Berkeley County, SC property owners to receive fee refund

CHARLESTON, SC – Thousands of Berkeley County property owners will receive refunds of transportation impact fees that were paid to the county, but not spent on infrastructure improvements.

Ninth Circuit Judge R. Markley Dennis, Jr. finalized the class action settlement agreement on Wednesday, June 29, 2016. It applies to approximately 4,000 Berkeley County property owners who currently own land on which an impact fee was paid. The affected property owners have already received formal notification that they are part of the class.

Under the terms of the settlement, they will receive a refund of half of the impact fee paid on their property. The fees ranged from about $1,348 for homeowners to many thousands of dollars for businesses and the Berkeley County School District.

The average residential property owner can expect to receive $674. Some commercial property owners will receive tens of thousands, and in some cases, hundreds of thousands of dollars. For instance, the Berkeley County School District will receive a refund of $137,341 for impact fees paid in connection with school construction.

The property owners were represented by Clay McCullough and Ross Appel of McCullough Khan, LLC and Jay Ward of Richardson, Patrick, Westbrook & Brickman.

“This is a great day for thousands of homeowners and businesses in Berkeley County who paid fees, but did not receive the benefits that were promised to them,” said Appel. “After two years of hard work, we are pleased to report that thousands of residential and commercial property owners in Berkeley County will soon be receiving checks in the mail.”

The class action lawsuit alleged that Berkeley County collected approximately $12 million in impact fees from developers since 2006, but only spent roughly $1.9 million on two road projects within the time period specified by state law. The controversial program was terminated in 2014 and replaced by a half-cent transportation sales tax. Since the program’s repeal and after allocating settlement funds, the county has now expended the balance of the impact fees.

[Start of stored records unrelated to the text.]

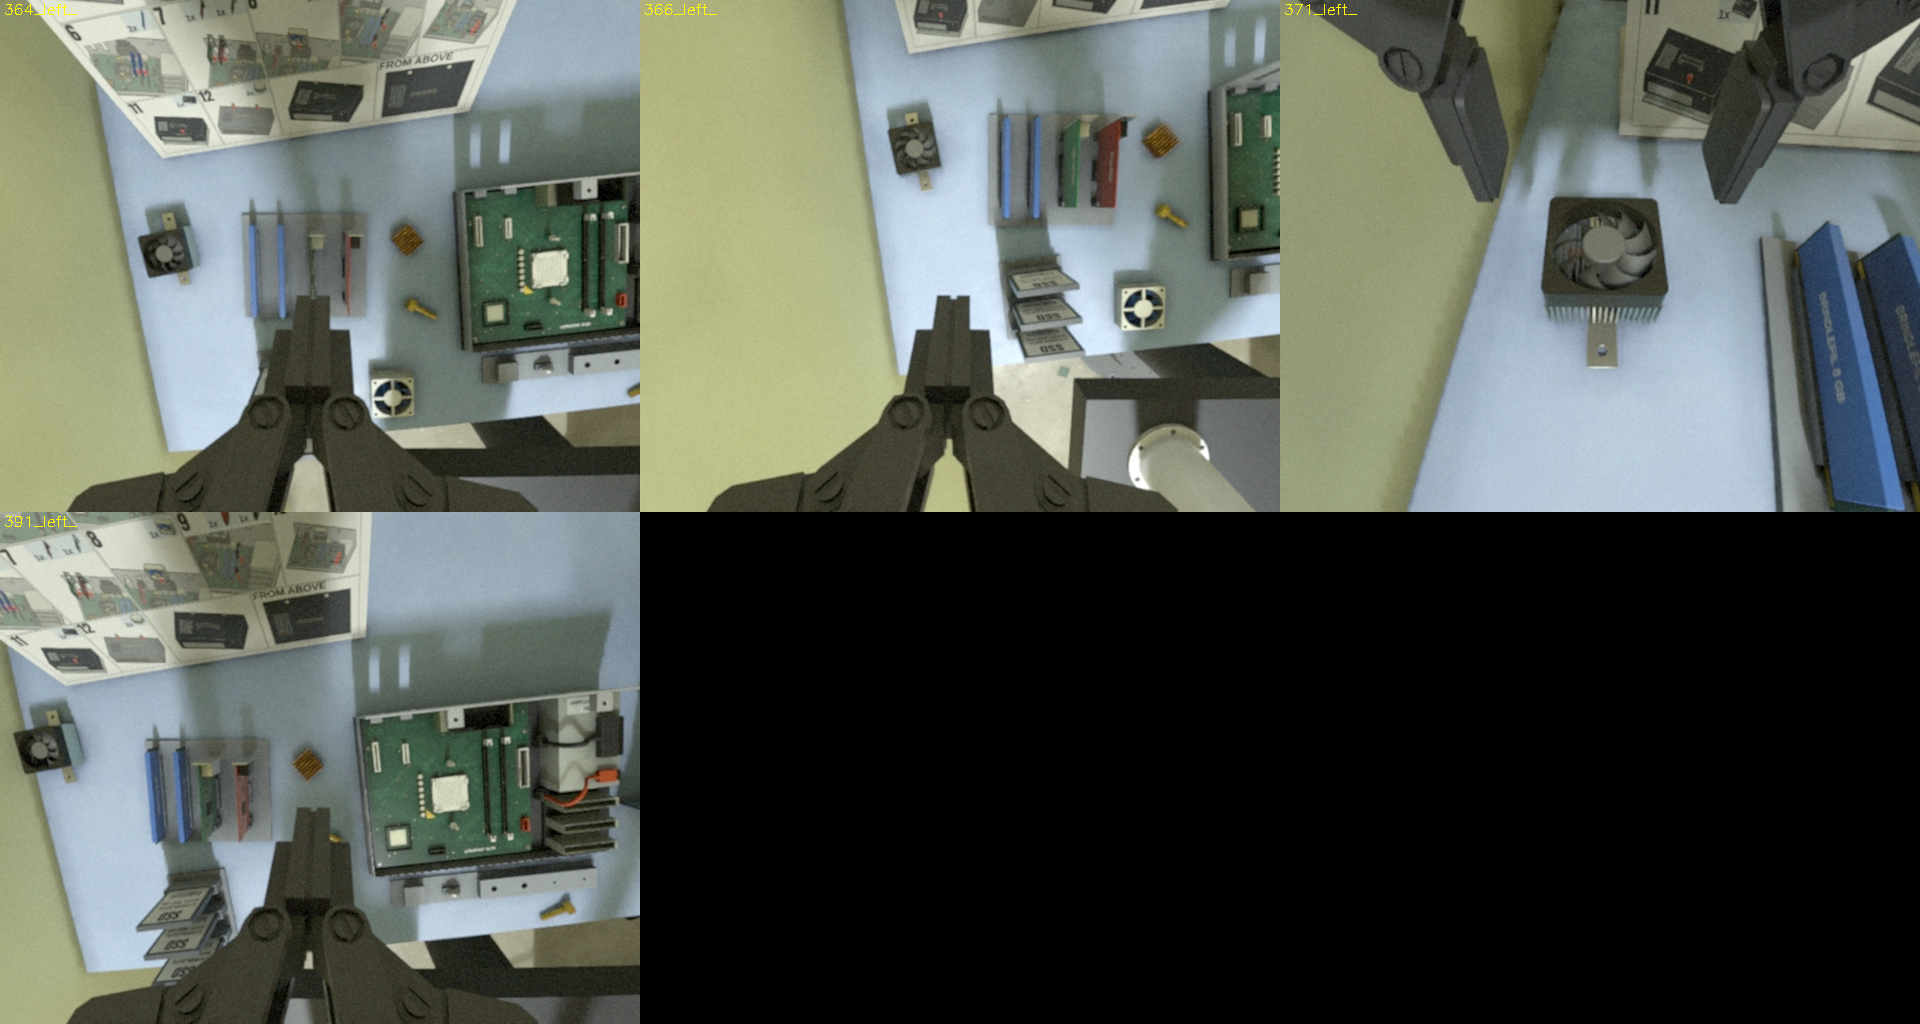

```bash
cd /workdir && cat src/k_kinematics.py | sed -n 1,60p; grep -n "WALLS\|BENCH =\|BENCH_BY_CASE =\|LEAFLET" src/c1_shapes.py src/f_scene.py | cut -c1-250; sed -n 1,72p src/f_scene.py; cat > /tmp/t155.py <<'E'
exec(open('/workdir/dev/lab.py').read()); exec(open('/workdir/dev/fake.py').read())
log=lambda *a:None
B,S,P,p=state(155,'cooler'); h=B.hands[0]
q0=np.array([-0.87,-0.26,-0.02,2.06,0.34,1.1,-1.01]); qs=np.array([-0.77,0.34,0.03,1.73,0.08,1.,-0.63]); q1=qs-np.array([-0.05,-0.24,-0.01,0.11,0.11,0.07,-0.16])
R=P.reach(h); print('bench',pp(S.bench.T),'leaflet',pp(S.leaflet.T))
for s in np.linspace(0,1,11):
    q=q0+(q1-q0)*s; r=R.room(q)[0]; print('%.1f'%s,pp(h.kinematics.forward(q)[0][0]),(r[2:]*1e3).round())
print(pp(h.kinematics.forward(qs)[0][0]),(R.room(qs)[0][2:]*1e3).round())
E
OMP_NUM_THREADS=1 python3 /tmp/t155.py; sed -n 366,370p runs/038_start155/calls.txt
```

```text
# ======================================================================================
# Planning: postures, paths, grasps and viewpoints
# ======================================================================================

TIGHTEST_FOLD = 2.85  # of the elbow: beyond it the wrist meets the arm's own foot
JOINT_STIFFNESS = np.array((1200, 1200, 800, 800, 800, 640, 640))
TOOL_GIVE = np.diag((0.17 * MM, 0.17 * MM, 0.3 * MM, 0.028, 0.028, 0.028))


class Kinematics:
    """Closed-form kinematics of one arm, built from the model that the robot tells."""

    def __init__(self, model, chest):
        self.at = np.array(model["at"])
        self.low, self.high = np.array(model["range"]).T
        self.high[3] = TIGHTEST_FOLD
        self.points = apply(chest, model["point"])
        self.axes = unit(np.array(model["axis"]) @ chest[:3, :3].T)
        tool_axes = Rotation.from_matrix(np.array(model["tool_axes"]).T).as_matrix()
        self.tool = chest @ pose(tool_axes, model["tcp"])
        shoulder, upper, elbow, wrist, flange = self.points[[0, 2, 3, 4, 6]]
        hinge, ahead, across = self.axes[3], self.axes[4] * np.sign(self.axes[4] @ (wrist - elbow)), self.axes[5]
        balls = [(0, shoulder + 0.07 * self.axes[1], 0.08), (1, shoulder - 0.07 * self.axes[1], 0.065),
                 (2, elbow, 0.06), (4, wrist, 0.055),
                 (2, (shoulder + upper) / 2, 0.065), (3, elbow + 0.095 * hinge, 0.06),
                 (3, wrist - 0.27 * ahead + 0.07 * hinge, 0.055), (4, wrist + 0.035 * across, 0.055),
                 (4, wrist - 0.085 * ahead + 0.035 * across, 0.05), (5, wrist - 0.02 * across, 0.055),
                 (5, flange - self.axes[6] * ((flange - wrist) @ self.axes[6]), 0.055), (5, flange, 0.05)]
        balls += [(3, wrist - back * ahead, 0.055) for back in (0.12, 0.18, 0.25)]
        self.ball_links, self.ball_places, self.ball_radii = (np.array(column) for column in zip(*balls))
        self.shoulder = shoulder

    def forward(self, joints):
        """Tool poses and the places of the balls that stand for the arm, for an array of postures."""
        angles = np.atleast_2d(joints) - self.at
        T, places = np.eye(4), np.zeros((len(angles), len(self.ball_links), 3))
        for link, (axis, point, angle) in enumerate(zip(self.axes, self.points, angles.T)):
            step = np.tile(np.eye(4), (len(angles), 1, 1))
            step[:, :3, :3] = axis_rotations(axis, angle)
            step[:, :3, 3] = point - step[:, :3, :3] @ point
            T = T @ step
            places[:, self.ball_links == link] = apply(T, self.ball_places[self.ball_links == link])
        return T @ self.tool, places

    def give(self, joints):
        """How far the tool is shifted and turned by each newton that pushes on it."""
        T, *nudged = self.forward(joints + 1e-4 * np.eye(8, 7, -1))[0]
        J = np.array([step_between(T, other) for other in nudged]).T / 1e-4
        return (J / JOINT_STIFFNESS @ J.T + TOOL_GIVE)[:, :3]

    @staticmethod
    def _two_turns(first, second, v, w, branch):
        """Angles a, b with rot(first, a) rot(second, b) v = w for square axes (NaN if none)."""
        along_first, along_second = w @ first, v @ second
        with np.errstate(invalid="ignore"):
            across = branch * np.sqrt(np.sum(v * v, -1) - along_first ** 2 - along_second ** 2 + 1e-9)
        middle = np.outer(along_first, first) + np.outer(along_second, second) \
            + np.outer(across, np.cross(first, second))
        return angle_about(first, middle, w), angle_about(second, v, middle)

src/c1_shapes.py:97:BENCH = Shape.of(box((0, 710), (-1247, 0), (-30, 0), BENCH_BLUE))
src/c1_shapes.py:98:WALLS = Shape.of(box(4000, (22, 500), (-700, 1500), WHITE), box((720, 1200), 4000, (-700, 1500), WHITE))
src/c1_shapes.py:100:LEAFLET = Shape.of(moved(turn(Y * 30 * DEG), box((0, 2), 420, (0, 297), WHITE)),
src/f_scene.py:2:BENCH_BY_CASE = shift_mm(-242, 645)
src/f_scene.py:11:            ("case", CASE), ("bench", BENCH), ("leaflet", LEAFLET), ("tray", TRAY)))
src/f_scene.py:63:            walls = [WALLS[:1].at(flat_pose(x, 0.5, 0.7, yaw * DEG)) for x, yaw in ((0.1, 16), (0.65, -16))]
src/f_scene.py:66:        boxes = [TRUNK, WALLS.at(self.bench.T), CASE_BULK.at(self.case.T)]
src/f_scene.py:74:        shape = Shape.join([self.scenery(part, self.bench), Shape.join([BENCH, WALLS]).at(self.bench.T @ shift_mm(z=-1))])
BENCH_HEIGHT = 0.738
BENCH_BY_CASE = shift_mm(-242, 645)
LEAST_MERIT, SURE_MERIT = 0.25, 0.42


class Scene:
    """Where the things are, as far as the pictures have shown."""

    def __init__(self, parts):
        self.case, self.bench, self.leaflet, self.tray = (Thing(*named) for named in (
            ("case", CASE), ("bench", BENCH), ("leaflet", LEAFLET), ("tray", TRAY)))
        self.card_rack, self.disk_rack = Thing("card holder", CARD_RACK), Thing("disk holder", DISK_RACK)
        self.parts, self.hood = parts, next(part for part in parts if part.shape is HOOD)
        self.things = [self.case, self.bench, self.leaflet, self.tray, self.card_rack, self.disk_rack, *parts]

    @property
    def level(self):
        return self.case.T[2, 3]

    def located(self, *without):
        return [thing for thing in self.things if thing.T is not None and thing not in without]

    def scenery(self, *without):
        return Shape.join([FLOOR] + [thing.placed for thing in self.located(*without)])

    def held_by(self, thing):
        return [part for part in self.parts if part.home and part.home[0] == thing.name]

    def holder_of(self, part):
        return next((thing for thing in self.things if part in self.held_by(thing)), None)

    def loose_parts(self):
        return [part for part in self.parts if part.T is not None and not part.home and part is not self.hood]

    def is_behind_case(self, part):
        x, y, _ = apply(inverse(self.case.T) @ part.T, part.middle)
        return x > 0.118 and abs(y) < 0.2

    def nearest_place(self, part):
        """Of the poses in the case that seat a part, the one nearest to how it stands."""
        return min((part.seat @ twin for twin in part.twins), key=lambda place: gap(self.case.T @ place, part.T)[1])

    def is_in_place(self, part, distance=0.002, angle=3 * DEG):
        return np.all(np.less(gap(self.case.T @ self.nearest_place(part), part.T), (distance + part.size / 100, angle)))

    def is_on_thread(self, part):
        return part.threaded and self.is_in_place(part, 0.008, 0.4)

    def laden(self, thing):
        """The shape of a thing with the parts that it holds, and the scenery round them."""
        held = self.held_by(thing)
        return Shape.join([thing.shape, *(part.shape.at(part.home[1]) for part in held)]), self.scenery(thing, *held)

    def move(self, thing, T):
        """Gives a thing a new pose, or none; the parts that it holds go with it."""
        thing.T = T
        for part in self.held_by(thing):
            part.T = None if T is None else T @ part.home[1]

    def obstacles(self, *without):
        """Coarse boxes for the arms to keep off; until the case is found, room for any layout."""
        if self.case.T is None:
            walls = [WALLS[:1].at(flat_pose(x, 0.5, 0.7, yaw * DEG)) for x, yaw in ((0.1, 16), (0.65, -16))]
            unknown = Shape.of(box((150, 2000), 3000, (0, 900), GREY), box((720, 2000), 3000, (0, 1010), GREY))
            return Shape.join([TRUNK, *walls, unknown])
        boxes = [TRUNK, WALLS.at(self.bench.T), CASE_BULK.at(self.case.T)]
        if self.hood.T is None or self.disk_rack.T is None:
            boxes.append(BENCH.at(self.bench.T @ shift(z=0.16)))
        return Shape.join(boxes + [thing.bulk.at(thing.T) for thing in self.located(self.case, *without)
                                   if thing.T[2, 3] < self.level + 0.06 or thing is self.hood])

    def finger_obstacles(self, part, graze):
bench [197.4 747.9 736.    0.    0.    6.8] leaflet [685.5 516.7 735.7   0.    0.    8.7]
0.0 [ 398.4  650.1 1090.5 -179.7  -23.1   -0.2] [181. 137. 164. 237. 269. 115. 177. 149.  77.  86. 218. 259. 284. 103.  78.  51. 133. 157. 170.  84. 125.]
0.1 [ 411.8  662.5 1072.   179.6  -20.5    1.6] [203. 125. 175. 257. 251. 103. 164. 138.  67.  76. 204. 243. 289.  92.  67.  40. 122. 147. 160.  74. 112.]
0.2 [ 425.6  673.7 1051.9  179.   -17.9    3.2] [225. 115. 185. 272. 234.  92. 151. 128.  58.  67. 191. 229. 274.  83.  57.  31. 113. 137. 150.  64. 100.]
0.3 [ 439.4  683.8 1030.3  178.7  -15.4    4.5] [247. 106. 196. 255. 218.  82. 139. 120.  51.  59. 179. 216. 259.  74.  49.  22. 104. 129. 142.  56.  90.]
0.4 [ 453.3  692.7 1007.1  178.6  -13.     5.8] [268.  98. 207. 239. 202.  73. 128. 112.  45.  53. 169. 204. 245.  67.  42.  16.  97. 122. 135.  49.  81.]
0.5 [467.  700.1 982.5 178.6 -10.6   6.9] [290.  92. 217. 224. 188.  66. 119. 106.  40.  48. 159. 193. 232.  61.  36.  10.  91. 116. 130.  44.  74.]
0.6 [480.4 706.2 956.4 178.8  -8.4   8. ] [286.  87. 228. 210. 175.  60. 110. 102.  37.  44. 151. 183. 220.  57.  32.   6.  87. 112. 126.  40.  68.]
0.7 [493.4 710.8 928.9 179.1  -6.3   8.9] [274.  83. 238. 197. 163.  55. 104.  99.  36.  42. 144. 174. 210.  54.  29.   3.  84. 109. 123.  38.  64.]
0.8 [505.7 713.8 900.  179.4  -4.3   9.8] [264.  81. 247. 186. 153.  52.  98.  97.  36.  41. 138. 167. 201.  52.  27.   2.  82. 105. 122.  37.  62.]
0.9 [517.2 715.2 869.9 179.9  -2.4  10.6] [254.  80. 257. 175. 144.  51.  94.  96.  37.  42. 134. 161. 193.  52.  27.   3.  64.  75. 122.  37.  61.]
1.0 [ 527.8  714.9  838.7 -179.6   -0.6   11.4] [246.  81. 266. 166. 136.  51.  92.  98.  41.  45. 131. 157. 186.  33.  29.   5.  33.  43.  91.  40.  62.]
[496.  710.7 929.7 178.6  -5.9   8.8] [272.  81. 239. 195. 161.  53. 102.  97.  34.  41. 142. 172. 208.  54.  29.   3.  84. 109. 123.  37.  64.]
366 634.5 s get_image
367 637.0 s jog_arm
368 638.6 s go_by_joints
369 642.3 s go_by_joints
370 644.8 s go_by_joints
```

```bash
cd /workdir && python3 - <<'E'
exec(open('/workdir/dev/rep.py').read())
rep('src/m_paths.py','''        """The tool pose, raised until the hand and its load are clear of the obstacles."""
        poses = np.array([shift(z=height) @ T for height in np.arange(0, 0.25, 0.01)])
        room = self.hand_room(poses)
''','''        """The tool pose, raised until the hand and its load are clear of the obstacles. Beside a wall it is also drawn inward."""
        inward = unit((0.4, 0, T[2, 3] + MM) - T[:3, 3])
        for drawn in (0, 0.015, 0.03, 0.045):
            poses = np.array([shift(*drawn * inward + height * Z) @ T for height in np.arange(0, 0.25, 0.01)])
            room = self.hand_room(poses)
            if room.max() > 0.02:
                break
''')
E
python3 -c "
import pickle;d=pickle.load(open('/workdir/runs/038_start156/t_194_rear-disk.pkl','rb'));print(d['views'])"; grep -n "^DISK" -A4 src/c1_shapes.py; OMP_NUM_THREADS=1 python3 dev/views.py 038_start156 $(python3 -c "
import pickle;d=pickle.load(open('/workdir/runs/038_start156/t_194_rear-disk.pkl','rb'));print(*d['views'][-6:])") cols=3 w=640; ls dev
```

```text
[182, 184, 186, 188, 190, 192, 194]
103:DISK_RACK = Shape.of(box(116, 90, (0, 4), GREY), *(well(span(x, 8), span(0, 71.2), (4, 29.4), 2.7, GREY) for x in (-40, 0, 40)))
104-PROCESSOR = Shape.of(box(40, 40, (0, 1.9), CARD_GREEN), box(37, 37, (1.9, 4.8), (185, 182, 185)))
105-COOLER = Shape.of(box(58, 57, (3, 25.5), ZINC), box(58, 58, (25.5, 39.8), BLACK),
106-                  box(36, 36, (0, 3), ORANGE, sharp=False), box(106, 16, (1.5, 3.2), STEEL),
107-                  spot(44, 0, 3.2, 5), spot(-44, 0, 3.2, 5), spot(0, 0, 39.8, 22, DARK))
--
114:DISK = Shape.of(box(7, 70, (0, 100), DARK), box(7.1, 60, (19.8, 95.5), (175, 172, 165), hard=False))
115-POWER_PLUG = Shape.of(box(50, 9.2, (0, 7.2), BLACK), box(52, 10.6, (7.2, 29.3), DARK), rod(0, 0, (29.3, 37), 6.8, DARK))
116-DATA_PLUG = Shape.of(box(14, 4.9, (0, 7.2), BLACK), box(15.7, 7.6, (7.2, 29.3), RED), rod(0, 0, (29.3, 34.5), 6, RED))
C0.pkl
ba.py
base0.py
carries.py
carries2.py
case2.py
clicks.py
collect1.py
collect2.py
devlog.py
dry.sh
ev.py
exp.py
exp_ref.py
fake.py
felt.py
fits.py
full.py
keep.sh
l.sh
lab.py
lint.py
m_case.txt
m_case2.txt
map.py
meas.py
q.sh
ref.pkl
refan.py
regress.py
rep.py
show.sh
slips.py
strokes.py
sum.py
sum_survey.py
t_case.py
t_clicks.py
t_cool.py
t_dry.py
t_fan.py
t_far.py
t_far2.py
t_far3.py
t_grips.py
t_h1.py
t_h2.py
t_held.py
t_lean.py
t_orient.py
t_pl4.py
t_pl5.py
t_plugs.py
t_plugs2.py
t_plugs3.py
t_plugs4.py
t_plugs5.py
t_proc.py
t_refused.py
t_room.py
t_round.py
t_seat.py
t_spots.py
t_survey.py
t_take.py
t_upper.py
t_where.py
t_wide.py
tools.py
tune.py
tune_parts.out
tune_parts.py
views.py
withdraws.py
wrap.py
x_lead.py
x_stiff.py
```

State law requires local governments to spend impact fees within three years of the project’s scheduled completion date or refund current owners of property upon which the impact fees were paid. The lawsuit alleged the county did not update its capital improvement plan, which schedules impact fee expenditures, and failed to perform annual program reviews. Both of these actions are required by state law.

Berkeley County Council authorized the collection of impact fees in 2006 to pay for two road projects: a new I-26 interchange called the Sheep Island Interchange and a spine road between the Dorchester County line and U.S. 17-A. Neither has been constructed.

“The impact fee program was repealed and replaced with a more equitable way of funding infrastructure improvements,” said Ward. “The county charged residents for infrastructure projects that were not completed, which is contrary to state law. We are pleased to be returning this unspent money to its rightful owners: the people and businesses of Berkeley County.”

The impact fee program had been criticized by county officials in recent years as bad for small businesses and a “job killer” because it raised the cost of development. Berkeley County Supervisor Bill Peagler called the fees “outrageous” during the 2014 election and Dan Davis, the outgoing county supervisor, said the fees were “one of the worst things that Berkeley County has ever done.”

“This case is ultimately about local government’s responsibility to use public funds according to state law,” said McCullough. “We applaud the current administration for doing the right thing by settling this case.”